Uma Redação para minha mãe. PREGADOR DE ROUPA E OUTRAS LEMBRANÇAS (ou do lugar onde as coisas nunca desaparecem)
O cesto de roupa para estender
me recorda o cesto de palavras sem função nenhuma,
agora que palavra não tem sentido além dos caracteres das teclas:
delete e reset.
Ainda assim teimo em escrever o que o resquício da memória risca frequentemente em minha sala cardíaca.
Agora mesmo (neste instante) um simples pregador me trouxe a cena corriqueira de minha mãe a estender roupas no varal grudado à parede da casa que fica no quintal. Ali onde as coisas nunca desaparecem, uma cena atrás da outra ficou filmada na memória do meu coração.
Nunca entendi porque ela lava roupa todos os dias durante os 364 dias do ano. (salvo na Sexta-feira Santa). Ainda assim, sempre colocou os panos de prato de molho na “Quiboa” (líxívia ou cândida, em Portugal e Luanda).
O pregador era um jeito de ela nos fazer ajudá-la a estender as roupas: “Traz os pregadores pra mim”. Quando não, ela gritava do quintal: “Uuu traz os pregadooor!”.
Interessante como um simples objeto e tão precariamente importante,
trouxe a história de uma vida inteira.
Não lembro de um só dia em que minha mãe não estivesse à beira da pia de lavar pratos ou de lavar roupas. E sempre, sempre à beira do fogão.
Variando entre os conselhos e os banhos: pondo a mesa e tirando.

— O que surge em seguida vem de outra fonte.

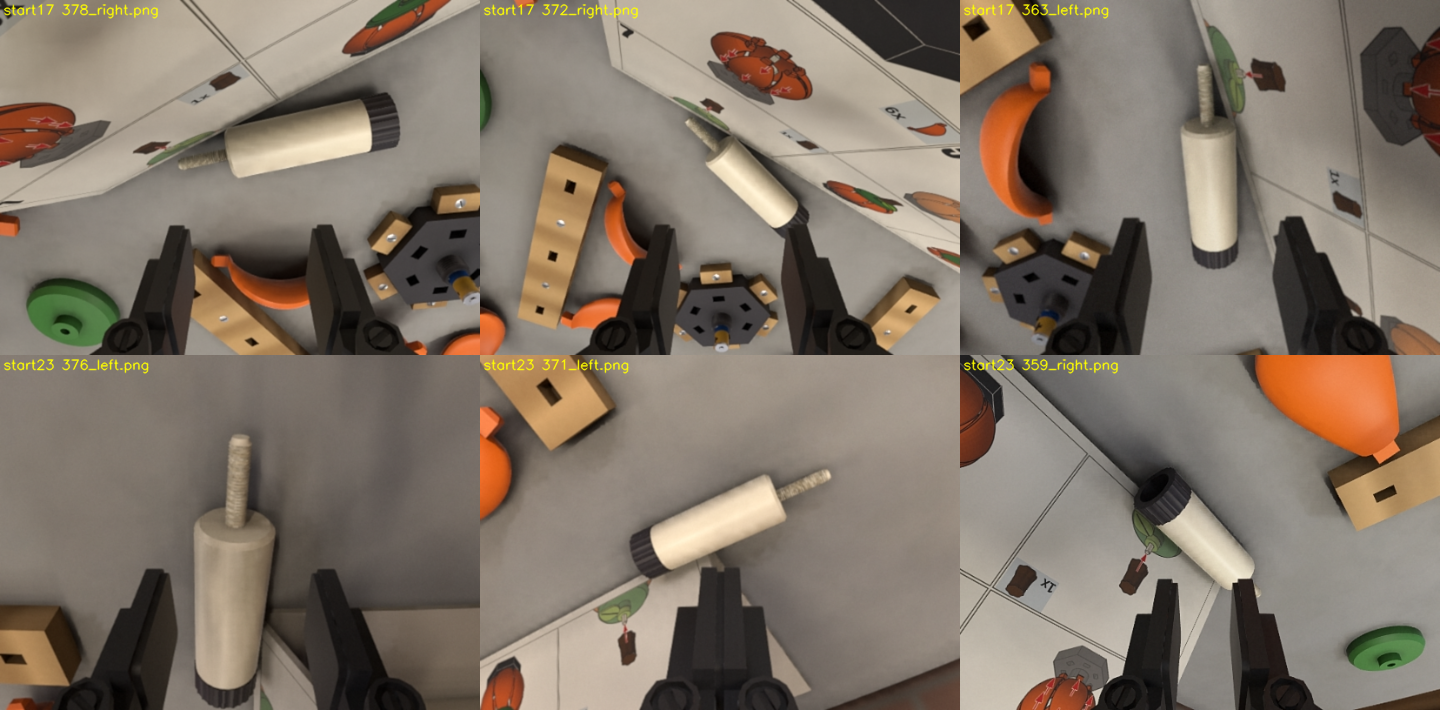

Abrindo e fechando a máquina de costura para consertar alguma roupa ou costurar colcha de taco, além de conceber bainha de calça.
Todas as tarefas realizadas repetidamente durante a vida inteira. O pregador foi um pretexto. A partir dele vi o cafezinho no copo cica a ser servido muito fresquinho para meu pai, em sua cadeira predileta no fundo da casa.
O fundo da casa é a área onde ficam as pias e o fogão. O armário de coisas de cozinha e a janela maior (aquela que se tapava com tábua no início da construção da casa).
Esse cômodo da casa é onde as maiores cenas de nossa vida aconteceram e acontecem. Para além de reunir os filhos em todos os almoços e jantares, esse espaço sempre foi o local de reunião, o consultório de terapia de minha mãe para atendimento às amigas e, mais tarde, das filhas e filho. Depois dos netos.
O pregador me trouxe a imagem de minha mãe muito jovem "solicitando" que todos fossemos pegar a roupa no varal, quando a chuva lhe pegava de surpresa.
Lembrei de um dia em particular, quando rasguei uma camisa da escola (e não sabia como contar). Mas ela viu antes de qualquer atitude minha.
Eita… meu sangue esfriou.
Não sei se minha cara desesperada fez com que ela arrancasse a camisa de minha mão e me desse um pequeno auxílio para entrar em casa (um empurrãozinho…), ou se foi mesmo a chuva que, começando a cair torrencialmente, fez-lhe deixar esse episódio como coisa inferior.
Final das contas: a camisa que havia rasgado na hora da colheita, era minha. Lembro-me dela falando enquanto remendava a blusa (com um pequeno riso de canto de boca): “Ainda bem que a camisa da Escola era sua mesmo”. E arrematou com a célebre frase: “Vocês me dão trabalho viu, Ave Maria…”
Sorri sozinha aqui, na área de casa, há uns minutos atrás.
Luanda, 18 de Agosto de 2020.
Solineide Maria-Sol de Maria (Duduzinha). Filha de Dona Regina e Mestre Louro.